Helpful Hints for Parents
It may not always be easy to talk with your teen. But it's important that you support your teen throughout their college planning- help them organize the process, meet deadlines, and talk with the right people. Here are a few tips to consider:
- Be receptive to and listen when your teen wants to discuss career and/or college plans.
- Have your teen explore career and college options and collect as much information as possible.
- Encourage them to capture their ideas on paper. One idea is to create a scrapbook of their plans for career and college.
- Be aware of various deadlines for applications to colleges and financial aid. Put them on a calendar that both you and your teen can look at.
- Suggest that your teen meet with a school counselor at least once a year, beginning in the 10th grade, to learn more about college and career planning.
- Be supportive of your teen, and meet with their counselor if you sense that he or she needs additional help.
- Encourage your teen by helping them see the connection between college and career. Emphasize the importance of selecting a major that helps them prepare for a career.
- If your teen is undecided about a career direction, do not try to fix it. Let them look into all the possibilities.

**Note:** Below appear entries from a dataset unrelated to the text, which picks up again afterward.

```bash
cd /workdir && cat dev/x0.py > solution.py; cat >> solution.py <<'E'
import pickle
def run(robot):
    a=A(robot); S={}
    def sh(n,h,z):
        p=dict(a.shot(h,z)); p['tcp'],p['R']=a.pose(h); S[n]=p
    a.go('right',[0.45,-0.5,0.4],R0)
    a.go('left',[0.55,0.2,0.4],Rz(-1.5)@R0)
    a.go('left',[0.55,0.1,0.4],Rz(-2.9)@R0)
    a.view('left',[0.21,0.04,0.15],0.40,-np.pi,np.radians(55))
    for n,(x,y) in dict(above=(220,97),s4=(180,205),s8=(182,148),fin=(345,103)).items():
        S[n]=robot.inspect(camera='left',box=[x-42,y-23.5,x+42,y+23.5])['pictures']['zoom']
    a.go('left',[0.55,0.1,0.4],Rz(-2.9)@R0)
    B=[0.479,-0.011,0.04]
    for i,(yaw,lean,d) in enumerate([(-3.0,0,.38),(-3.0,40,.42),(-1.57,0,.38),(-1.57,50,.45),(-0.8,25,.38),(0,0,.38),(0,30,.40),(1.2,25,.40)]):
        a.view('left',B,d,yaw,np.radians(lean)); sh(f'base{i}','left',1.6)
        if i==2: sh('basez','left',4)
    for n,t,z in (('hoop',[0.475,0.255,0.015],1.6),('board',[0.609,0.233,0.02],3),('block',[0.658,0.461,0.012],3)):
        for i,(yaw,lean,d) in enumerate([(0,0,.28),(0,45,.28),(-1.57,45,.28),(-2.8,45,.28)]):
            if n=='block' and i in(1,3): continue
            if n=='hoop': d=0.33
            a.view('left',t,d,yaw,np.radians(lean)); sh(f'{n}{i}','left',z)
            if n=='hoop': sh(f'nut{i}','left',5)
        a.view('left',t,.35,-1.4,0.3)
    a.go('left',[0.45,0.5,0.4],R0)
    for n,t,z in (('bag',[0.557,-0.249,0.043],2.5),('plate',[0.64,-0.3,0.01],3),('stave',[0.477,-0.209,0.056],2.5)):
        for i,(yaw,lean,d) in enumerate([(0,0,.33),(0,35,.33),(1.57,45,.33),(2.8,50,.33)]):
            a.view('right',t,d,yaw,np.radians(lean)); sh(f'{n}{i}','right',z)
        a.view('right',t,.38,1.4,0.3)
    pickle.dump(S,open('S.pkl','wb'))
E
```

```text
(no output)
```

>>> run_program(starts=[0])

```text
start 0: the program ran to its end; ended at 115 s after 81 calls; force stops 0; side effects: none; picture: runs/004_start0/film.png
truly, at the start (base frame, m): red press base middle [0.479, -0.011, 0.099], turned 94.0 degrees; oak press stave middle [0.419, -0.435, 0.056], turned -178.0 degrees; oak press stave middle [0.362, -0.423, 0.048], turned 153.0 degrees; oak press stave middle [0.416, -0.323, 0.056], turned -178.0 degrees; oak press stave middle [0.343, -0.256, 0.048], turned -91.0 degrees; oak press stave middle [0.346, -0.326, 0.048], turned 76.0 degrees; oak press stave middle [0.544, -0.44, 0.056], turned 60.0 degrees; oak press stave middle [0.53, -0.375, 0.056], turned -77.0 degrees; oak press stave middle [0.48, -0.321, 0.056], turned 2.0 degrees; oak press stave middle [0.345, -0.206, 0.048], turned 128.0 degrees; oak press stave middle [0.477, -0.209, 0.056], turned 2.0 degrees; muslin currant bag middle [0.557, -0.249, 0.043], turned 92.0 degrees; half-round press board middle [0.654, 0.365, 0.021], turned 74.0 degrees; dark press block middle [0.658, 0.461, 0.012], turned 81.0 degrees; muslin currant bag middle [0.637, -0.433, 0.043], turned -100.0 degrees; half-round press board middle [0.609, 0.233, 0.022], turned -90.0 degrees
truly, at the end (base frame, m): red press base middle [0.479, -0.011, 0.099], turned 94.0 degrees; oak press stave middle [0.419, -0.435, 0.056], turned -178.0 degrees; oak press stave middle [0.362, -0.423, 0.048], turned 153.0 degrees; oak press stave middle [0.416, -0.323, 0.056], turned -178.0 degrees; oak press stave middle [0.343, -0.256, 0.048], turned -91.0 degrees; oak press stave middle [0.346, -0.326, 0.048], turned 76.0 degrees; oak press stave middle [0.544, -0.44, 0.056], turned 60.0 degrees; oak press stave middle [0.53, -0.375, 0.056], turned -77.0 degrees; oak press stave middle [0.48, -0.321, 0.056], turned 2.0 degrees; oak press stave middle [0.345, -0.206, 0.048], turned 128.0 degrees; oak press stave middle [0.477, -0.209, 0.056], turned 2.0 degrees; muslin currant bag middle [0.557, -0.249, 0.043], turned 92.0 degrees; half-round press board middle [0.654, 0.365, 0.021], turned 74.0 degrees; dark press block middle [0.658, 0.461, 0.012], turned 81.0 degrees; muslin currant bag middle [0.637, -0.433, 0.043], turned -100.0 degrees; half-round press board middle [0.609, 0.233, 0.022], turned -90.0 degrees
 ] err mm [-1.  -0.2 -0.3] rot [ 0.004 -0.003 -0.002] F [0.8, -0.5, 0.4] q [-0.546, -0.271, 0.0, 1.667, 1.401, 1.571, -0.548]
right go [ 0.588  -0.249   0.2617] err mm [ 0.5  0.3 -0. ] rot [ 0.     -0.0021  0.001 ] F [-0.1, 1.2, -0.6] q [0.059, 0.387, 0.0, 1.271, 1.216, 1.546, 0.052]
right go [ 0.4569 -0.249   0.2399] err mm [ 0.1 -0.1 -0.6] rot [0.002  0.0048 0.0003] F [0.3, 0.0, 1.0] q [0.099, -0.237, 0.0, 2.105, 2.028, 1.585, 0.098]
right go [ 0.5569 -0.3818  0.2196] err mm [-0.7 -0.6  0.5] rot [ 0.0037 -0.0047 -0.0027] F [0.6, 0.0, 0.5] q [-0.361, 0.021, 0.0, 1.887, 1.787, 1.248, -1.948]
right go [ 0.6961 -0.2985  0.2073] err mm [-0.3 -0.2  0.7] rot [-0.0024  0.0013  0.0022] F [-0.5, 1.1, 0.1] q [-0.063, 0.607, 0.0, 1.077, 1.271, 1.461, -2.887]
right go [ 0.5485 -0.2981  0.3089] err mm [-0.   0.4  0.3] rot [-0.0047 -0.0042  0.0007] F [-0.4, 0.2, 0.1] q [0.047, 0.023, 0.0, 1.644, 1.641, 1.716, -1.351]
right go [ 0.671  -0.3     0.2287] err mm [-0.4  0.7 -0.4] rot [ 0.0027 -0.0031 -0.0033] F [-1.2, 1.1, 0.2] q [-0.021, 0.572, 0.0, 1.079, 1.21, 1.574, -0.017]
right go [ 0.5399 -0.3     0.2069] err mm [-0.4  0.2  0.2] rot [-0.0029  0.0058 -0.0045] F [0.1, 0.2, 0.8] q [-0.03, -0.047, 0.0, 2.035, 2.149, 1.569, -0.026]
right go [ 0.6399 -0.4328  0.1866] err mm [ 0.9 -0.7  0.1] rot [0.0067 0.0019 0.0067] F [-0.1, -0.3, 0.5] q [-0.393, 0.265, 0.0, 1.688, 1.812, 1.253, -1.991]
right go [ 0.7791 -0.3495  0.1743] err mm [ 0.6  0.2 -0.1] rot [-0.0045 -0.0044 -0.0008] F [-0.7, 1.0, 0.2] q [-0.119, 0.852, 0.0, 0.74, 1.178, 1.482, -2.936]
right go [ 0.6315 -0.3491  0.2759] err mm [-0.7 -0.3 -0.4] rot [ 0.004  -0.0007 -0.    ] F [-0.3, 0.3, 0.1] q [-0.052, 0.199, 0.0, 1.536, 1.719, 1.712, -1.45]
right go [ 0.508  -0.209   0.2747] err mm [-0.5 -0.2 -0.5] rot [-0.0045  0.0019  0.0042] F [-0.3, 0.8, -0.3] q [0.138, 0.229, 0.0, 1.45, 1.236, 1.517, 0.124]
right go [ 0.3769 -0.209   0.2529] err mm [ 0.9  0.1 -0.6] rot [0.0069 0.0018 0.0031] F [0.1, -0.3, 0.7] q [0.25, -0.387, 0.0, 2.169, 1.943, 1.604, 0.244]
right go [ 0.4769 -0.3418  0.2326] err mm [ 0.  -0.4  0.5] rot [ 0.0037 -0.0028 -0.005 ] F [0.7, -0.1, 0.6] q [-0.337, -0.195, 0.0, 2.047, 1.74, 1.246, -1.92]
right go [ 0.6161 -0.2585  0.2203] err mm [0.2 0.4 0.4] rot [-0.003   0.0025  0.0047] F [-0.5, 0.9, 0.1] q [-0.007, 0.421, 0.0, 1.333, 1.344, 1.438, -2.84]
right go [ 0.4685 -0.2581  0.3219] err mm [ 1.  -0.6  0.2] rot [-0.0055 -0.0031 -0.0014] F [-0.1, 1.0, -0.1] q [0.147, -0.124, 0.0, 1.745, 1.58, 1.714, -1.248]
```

The Jackson Legacy Program is a Program of
Just for Parents
For teens, going off to college represents a huge change in their lives. But this change can affect parents and guardians just as much. While you are certainly proud and excited about their accomplishments, there can also be a growing feeling of loss and separation.
Dealing with Separation
Dealing with these mixed emotions can be difficult, but it’s a normal feeling. Here are some ways to help deal with the new situation.
Stay Connected
There can be some truth to "absence makes the heart grow fonder" but parents or guardians may worry that "out of sight means out of mind." So you and your student need to determine ways to stay involved in each other's lives and remember to say and do the little things that matter. Cards sent home, care packages sent to school, pictures of events that were missed and email and phone calls do provide a way to stay connected and involved.
Adjust to a new relationship
As you play a new role in your teen’s life, try to adjust to the new adult-to-adult aspect of the parent-child relationship. Children always need parents, but the relationship may become more peer-like.
Expect ups and downs
One minute college students are models of independence, the next they call home in tears. This back and forth is natural and expected, as both students and parents become more comfortable and confident in the ability of students to handle situations on their own.
Redirect your time and energy to new activities
With your parenting time now free time, taking stock of personal interests and assets will reveal areas of your life that may have been neglected. It can be time to develop, reawaken, and pursue old and new hobbies, leisure activities or careers.
Allow for mistakes
You should encourage and accept the child's ability to make independent decisions. Both the college student and the parents must realize mistakes will be made along the way - it's called life. Learning from mistakes is just another type of learning.
Guide rather than pressure
Communicating educational goals and expectations should be done in a manner respectful of your student's own style and interests. College students need to pursue their own passions. Although parental input can be useful, children should not be expected to live out their parents' dreams.